А вообще, рассказать бы этим журналюгам, которые, видно, уже сидят внизу в гостиной, как всё было… Только кто поверит, что так можно стать знаменитым писателем, без пяти минут лауреатом премии Нобеля!
Несмотря на то, что перед войной он успел два года поучиться в художественном училище, художник бы из него получился никудышный. И дело не в таланте, которого не было. При желании можно было набить руку. Но для начала надо было элементарно уметь пить: с коллегами, заказчиками, с членами комиссии, которая принимает и распределяет эти жирные "творческие" куски. А у Франьки, хотя уже далеко не худосочного, а откормленного в прибалтийских гарнизонах, где он три года после войны обтирался на разного рода складах с военным барахлом, после первого же стакана начиналось завихрение в мозгах, наружу выплескивалась злоба, которую он не мог контролировать. Потому коллеги сторонились его, да и он к ним не очень тянулся, хорошо помня о своей тайне.
После демобилизации Франька приехал к матери. Но получать "палочки" в колхозе его не грело. И он подался в областную газету карикатуристом. Рисовал битых Гансов и Фрицев, славных партизан и уважаемых колхозников. Года через два ему стали доверять рисование к юбилейным датам ликов вождей, за которые платили тройной гонорар.
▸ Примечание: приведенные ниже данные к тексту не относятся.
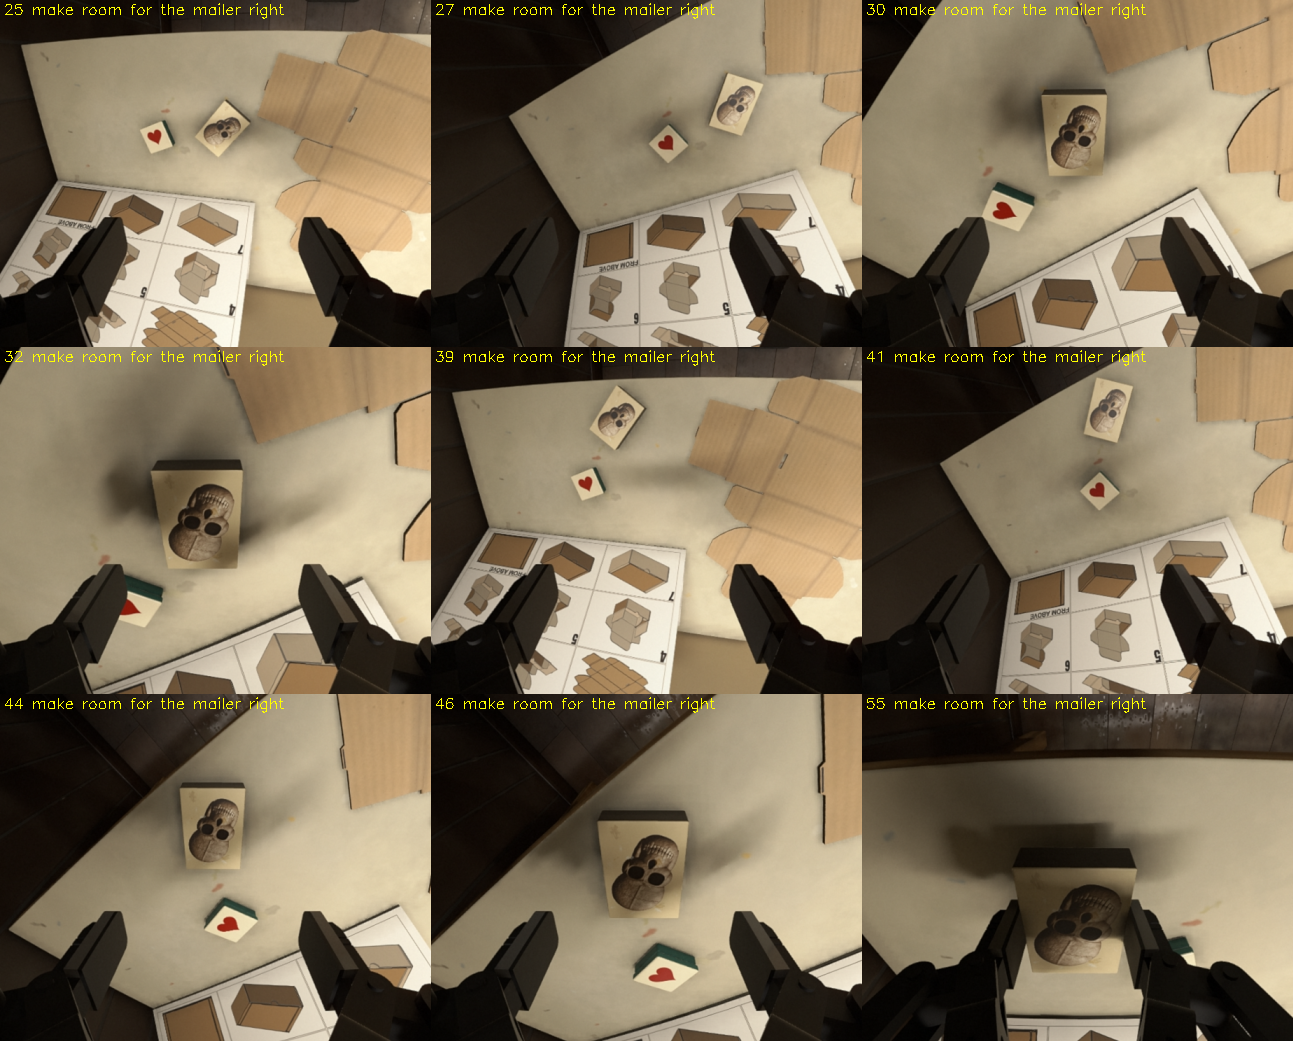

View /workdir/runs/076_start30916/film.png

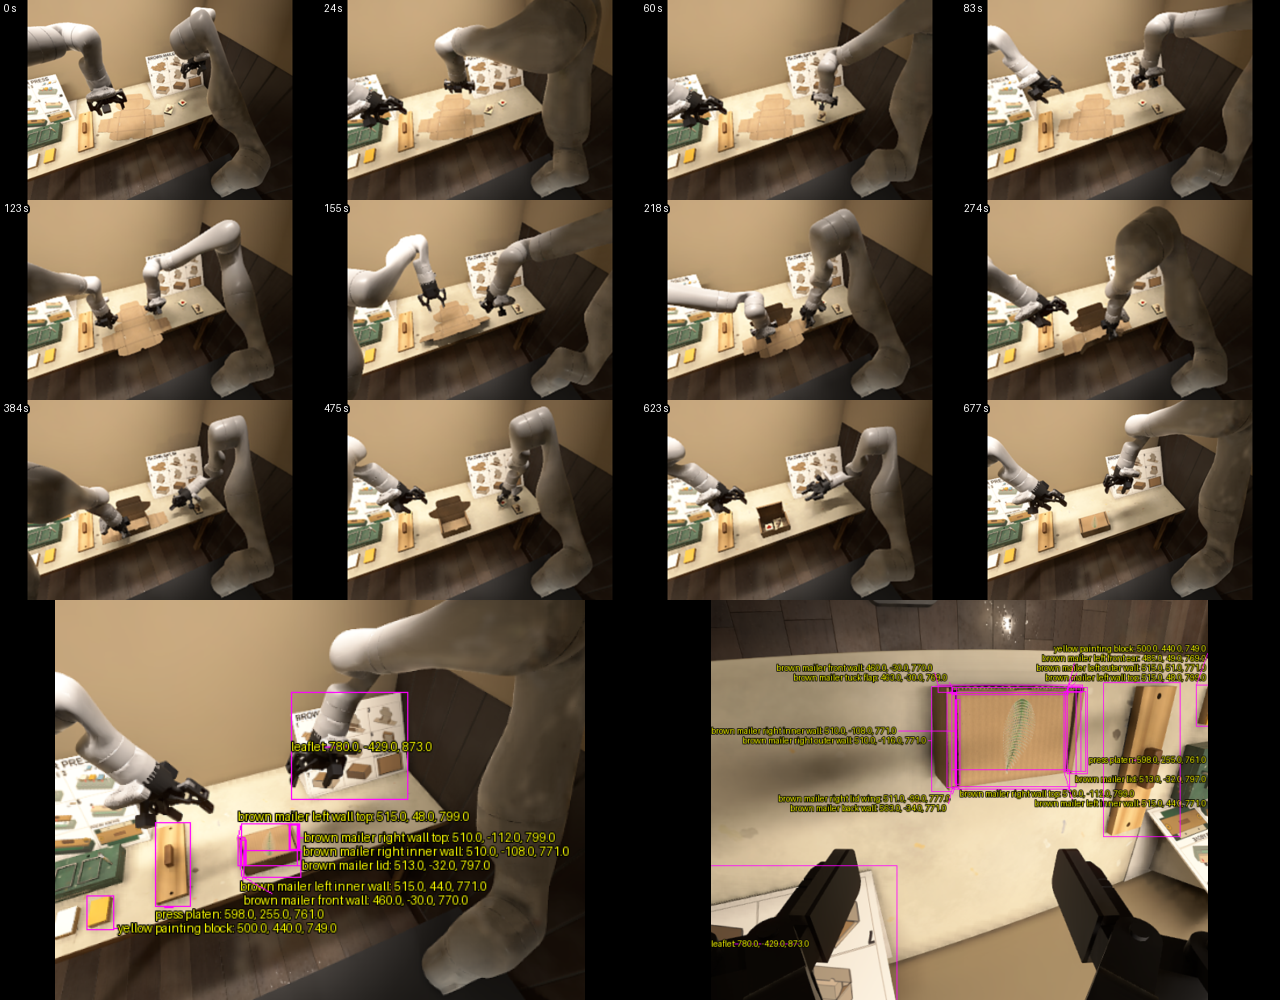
На большее Франька не мог уже и рассчитывать. К тому же хохотушка Ольга, корректорша в их редакции, оказалась доброй, не лезущей в душу женой и заботливой матерью для родившегося вскоре сына.
Но тут случилась эта встреча. Он "голосовал" на дороге, чтоб добраться до своей Засарайки, где мать приготовила ему к зиме несколько мешков бульбы. Неожиданно рядом тормознул лакированный трофейный "Опель". Там, небрежно развалясь, сидел Сёмка Косорукий. Когда-то они учились в одной школе, вместе совершали набеги на бывший помещичий, а вскоре ставший колхозным, одичавший сад у Белого озера. Далее пути их разошлись. Сёмка подался в Минск к высокому чину в грозном НКВД, который приходился ему дядькой. Как вскоре стало известно в Засарайке, поступил в университет, учиться "на историка". Уже тогда в разных газетах и даже в журналах под псевдонимом Семён Молот стали появляться его стишки, в которых он беспощадно "гвоздил" врагов народа, не знающих "матчынай мовы", не любящих "бацькаушчыны".